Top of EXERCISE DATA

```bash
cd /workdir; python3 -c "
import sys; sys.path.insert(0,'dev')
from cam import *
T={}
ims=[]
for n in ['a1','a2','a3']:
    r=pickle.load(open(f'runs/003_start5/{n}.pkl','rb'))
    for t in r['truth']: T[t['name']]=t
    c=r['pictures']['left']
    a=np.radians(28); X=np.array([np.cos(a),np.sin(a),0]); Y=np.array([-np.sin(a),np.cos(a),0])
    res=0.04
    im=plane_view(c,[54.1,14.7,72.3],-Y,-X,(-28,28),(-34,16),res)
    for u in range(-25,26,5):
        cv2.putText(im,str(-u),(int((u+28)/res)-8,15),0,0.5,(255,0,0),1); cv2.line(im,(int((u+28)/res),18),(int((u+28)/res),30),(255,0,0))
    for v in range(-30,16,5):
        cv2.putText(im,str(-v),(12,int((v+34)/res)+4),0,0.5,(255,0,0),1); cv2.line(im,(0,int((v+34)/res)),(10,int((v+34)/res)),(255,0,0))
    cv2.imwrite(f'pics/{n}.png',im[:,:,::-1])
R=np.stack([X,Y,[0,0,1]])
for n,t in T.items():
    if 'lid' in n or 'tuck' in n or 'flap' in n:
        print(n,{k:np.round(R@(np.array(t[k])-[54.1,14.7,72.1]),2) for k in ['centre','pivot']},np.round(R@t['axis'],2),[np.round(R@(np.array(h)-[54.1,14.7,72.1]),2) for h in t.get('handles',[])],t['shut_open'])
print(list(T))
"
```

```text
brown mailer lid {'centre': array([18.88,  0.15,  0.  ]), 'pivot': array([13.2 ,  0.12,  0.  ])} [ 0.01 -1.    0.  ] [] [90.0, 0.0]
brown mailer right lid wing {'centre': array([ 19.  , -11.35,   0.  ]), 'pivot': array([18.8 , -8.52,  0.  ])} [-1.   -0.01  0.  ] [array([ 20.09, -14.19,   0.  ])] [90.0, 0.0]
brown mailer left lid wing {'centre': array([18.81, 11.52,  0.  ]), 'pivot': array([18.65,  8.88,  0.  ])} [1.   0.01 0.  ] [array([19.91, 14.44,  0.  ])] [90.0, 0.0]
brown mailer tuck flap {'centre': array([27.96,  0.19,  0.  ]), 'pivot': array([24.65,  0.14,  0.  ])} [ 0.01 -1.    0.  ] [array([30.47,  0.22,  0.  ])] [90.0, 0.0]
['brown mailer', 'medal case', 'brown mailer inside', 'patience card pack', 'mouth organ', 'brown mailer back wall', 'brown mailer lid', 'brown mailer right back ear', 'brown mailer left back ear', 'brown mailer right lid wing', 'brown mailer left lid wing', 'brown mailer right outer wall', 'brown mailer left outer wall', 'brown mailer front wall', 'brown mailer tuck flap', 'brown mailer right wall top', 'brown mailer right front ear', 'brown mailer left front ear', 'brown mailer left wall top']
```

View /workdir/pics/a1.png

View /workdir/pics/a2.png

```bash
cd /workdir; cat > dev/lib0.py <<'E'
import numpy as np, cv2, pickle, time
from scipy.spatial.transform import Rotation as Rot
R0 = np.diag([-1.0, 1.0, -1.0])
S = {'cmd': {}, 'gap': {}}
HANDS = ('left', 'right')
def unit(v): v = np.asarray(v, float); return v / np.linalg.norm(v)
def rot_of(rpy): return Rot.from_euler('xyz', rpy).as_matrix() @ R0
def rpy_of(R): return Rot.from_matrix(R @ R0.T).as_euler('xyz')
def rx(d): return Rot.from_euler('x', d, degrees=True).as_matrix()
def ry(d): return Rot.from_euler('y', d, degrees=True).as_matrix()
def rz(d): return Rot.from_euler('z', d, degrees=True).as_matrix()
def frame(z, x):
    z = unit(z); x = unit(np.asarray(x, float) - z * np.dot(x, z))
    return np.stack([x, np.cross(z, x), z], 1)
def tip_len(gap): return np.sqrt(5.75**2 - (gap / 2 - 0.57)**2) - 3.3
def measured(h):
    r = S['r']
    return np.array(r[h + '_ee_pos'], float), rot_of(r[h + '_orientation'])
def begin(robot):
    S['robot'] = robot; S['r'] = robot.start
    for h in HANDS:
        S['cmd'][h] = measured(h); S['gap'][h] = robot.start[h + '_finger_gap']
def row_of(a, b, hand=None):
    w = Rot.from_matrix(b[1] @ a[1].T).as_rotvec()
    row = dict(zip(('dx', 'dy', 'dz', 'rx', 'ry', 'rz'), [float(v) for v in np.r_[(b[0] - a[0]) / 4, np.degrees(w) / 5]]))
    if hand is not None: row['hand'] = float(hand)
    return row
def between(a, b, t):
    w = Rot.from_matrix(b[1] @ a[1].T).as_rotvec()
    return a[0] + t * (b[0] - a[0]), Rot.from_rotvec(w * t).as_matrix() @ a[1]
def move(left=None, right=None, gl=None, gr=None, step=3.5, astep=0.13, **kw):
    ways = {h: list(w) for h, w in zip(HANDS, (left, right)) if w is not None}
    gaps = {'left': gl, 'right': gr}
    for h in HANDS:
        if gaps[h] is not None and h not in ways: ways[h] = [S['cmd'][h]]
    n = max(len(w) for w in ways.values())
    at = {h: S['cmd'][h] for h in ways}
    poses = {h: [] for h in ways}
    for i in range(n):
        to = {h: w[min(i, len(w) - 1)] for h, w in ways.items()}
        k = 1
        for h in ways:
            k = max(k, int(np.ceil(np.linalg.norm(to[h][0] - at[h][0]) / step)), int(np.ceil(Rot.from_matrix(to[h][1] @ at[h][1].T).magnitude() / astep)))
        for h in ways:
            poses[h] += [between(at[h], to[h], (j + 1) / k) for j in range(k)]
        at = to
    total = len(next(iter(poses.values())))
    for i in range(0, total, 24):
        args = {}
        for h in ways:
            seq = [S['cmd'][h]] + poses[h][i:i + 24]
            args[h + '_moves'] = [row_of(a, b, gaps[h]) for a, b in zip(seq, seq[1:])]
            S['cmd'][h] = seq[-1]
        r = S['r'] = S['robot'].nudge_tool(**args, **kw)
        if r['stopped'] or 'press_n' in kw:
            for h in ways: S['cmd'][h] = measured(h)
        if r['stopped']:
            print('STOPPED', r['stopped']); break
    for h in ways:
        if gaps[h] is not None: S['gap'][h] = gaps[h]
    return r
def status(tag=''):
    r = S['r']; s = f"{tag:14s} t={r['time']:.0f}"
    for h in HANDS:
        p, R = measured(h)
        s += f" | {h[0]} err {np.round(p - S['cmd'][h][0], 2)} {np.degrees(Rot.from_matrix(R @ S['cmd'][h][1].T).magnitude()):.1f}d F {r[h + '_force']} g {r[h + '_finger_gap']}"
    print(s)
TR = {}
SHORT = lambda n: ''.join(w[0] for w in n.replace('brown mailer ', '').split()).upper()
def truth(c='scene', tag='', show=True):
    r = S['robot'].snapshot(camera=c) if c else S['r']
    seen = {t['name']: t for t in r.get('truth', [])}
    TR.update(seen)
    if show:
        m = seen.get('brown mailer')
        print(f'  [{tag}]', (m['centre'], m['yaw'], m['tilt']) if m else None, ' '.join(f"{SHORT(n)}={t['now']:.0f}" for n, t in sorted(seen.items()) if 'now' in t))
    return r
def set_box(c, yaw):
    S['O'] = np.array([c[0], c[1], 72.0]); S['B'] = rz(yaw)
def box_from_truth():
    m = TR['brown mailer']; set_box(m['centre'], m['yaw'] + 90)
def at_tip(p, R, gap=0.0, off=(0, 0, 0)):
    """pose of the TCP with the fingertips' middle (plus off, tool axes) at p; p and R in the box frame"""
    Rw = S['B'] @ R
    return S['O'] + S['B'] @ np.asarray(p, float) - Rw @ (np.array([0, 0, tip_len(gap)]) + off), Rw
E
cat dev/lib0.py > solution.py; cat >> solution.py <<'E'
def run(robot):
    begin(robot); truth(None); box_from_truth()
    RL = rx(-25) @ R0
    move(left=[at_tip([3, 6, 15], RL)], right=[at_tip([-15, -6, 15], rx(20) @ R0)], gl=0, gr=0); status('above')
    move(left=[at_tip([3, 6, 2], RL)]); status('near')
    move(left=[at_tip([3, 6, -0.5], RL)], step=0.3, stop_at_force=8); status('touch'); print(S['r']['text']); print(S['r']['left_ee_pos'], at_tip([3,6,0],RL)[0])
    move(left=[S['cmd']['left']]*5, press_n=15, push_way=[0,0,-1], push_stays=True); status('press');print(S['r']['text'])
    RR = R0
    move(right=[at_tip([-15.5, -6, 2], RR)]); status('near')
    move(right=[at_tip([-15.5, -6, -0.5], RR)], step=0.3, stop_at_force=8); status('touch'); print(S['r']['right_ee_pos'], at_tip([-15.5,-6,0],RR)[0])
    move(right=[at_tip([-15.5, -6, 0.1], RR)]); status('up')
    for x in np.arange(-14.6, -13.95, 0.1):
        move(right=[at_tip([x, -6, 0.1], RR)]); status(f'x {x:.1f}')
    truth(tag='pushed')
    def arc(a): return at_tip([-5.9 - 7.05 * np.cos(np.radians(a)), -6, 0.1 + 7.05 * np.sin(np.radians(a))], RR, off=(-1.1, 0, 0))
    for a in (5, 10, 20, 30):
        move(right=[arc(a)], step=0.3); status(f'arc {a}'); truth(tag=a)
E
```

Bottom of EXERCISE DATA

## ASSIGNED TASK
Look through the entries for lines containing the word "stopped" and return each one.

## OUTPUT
        if r['stopped'] or 'press_n' in kw:
        if r['stopped']:
            print('STOPPED', r['stopped']); break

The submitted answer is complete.